The door opened again: Sabine. She and I hadn’t spoken since last night. She didn’t even look at me.
“Lance, can I talk to you?” she said in a meek, helpless voice.
Lance glanced at me for the slightest second, then stood up. “Sure,” he said, leaving my side without even a look back.
The next couple of days flew by, as they do when you’re dreading the passage of time. Lance and I had barely spoken and so, not surprisingly, when Friday night arrived, our walk to the cemetery was marked by more painful silence. We had given ourselves ample time to get settled, leaving the house just before ten then breaking off from River and Tom, whom Connor had enlisted to keep watch with us. They would be positioned on the treetops overlooking the other side of that grassy expanse where Lucian had said the ceremony would take place.

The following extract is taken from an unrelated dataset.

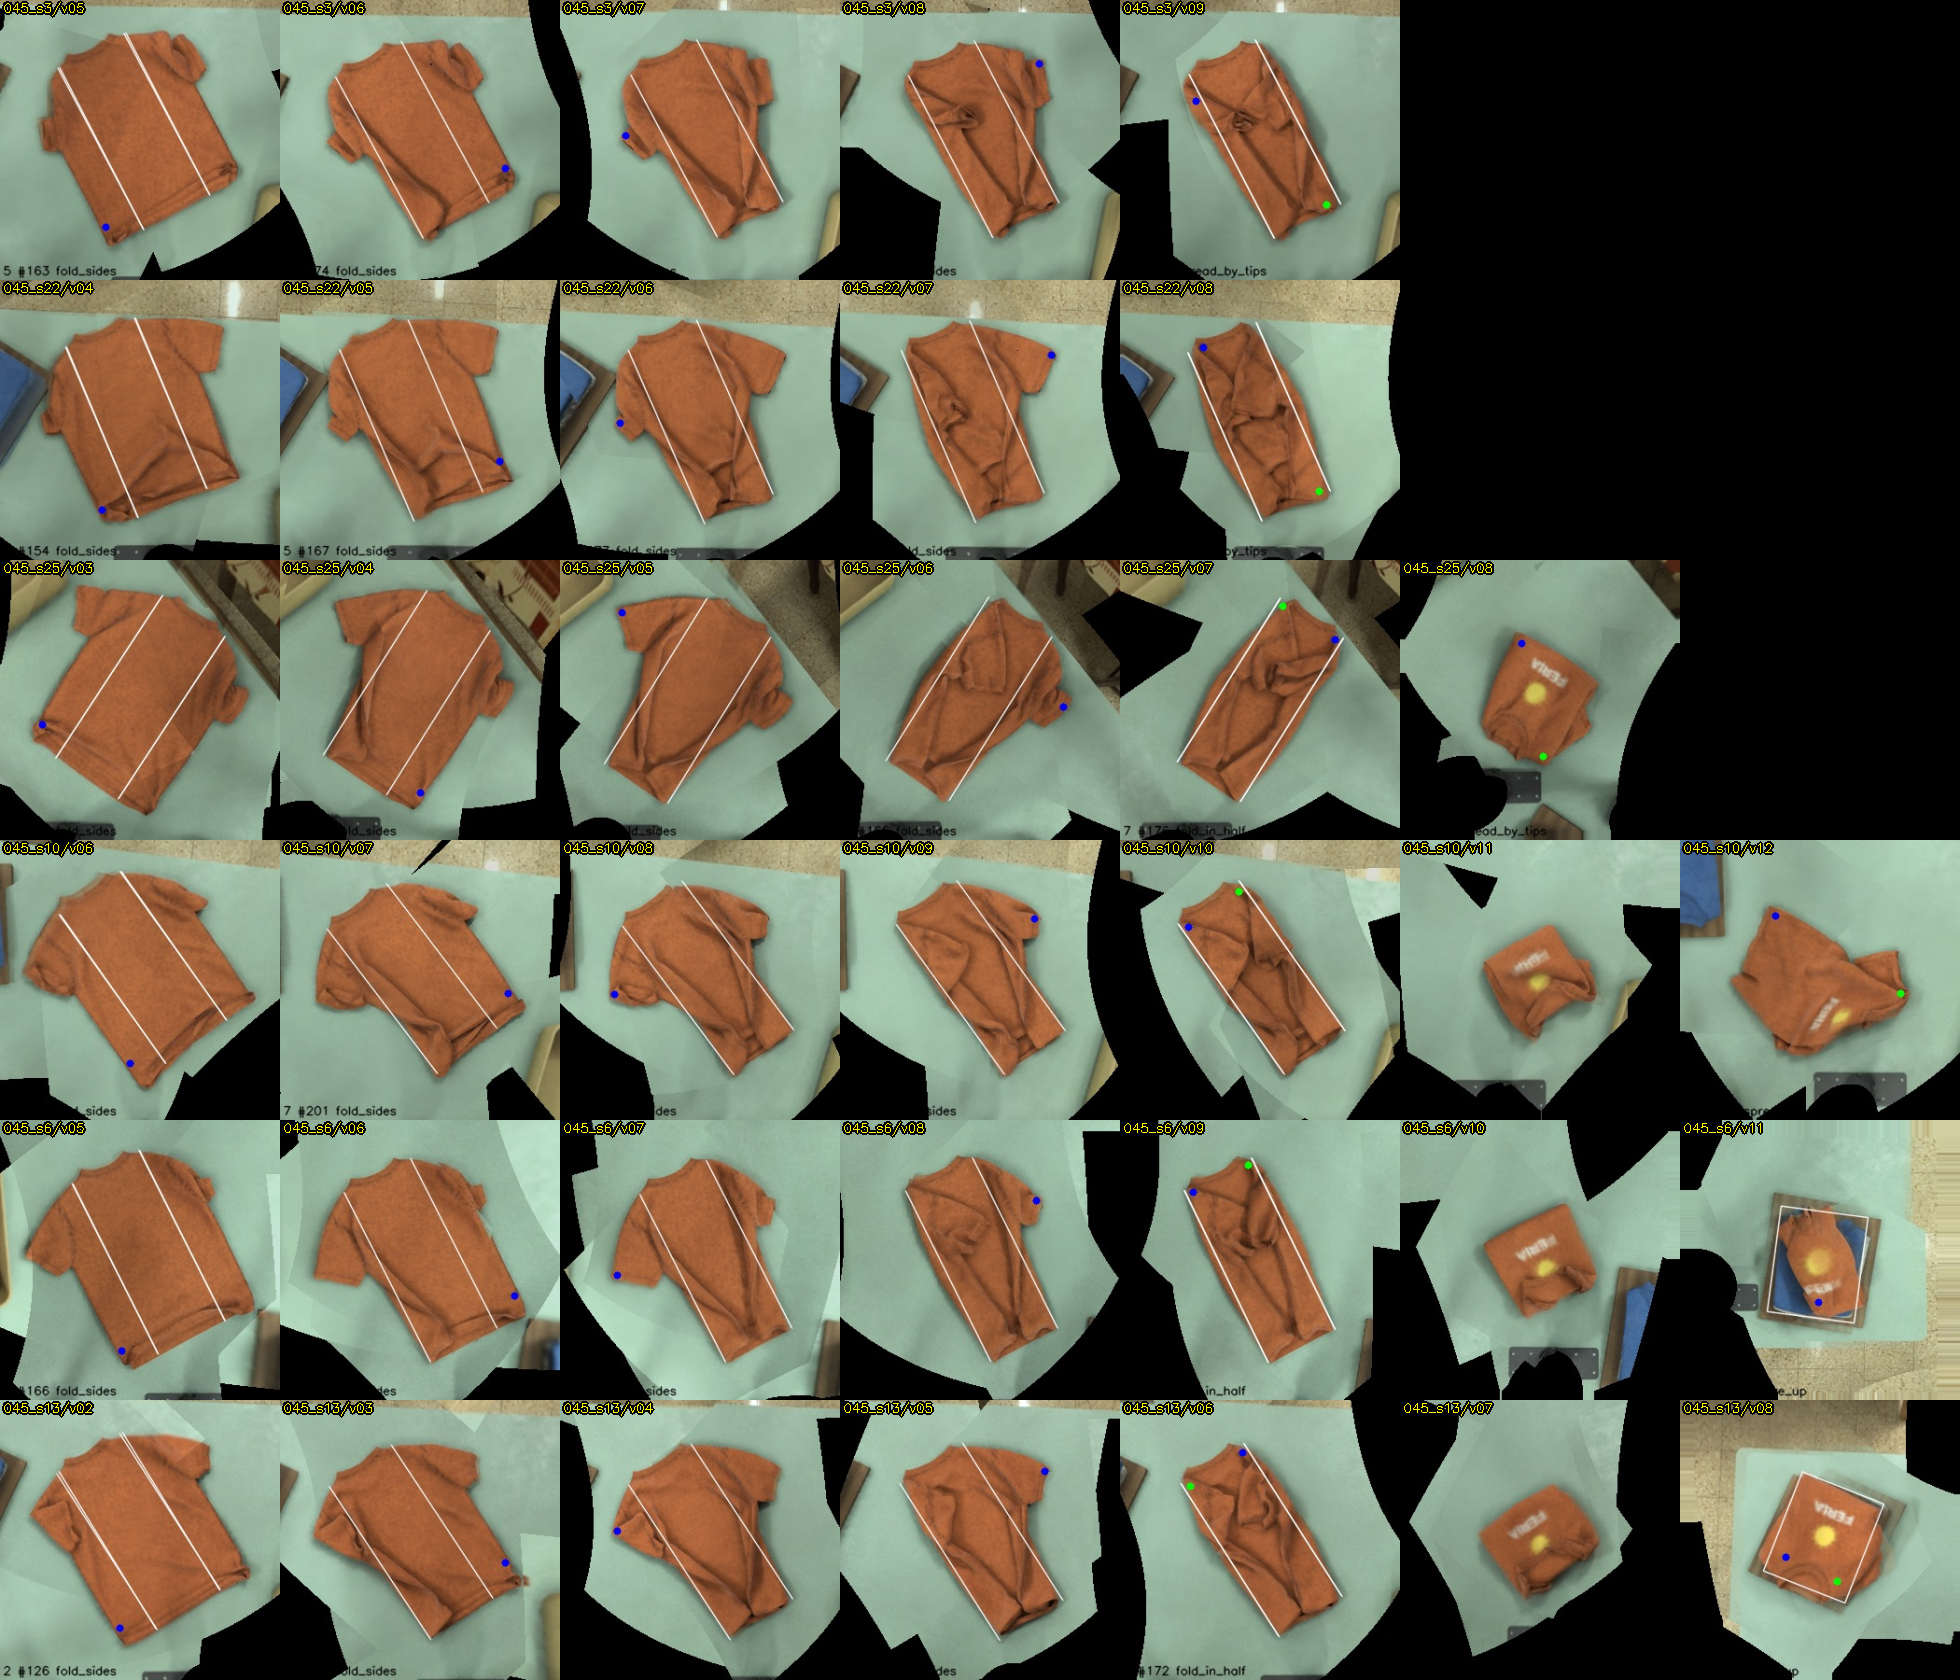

I had finally managed to tell Lance about my run-in there earlier in the week and though concern had burned in his eyes, after he had asked if I had been hurt, he had quickly shifted to more incendiary conversation topics.
“So he’s not going to be there tonight?” Lance asked as we reached Rampart Street, nearing the cemetery.
“Nope,” I said, the frustration thick in my voice.
“Well, that’s the best news I’ve heard all day.”
I chewed on my lip and just let it go. I couldn’t afford to expend energy fighting with him right now. I was already jumpy, too jittery at the idea of having to return to this place just days after someone or something attempted to make me a new resident of it.
A few cars whipped past us, speeding blurs of light, music pulsating. I could feel every nerve tensing as we got close. The shops near Mariette’s had all closed up and switched off their lit signs; the church sat dark and empty, its spire now sinister-looking. The upshot of my few terse words with Lance had been that I now felt the anger coursing so strongly through me that I was almost looking forward to burning it off by scaling that giant tomb.
We made our way over the gate easily, familiar with it now.
“I didn’t get to look around last time,” he whispered, as if issuing a détente, as he ran his fingers along the chipped façade of one of the tombs. He stopped before a smooth, white pyramid-shaped crypt. “No two look alike here.” He petted it like it was a large animal at rest. It had to be at least nine feet tall and seemed to shine, reflecting and amplifying what little light there was.
“Yeah, they’re like snowflakes. That’s a good one. I think there are only two people in that huge thing.” He moved his hand away, as though he might be leaning on a body. “It’s okay. We’re not bothering them.” I smiled, though I felt hollow and joyless.
“So these are all pretty shallow, none of that six-feet-under stuff? Too swampy, right?” He bent down to touch the gravelly ground and expected it to be wet.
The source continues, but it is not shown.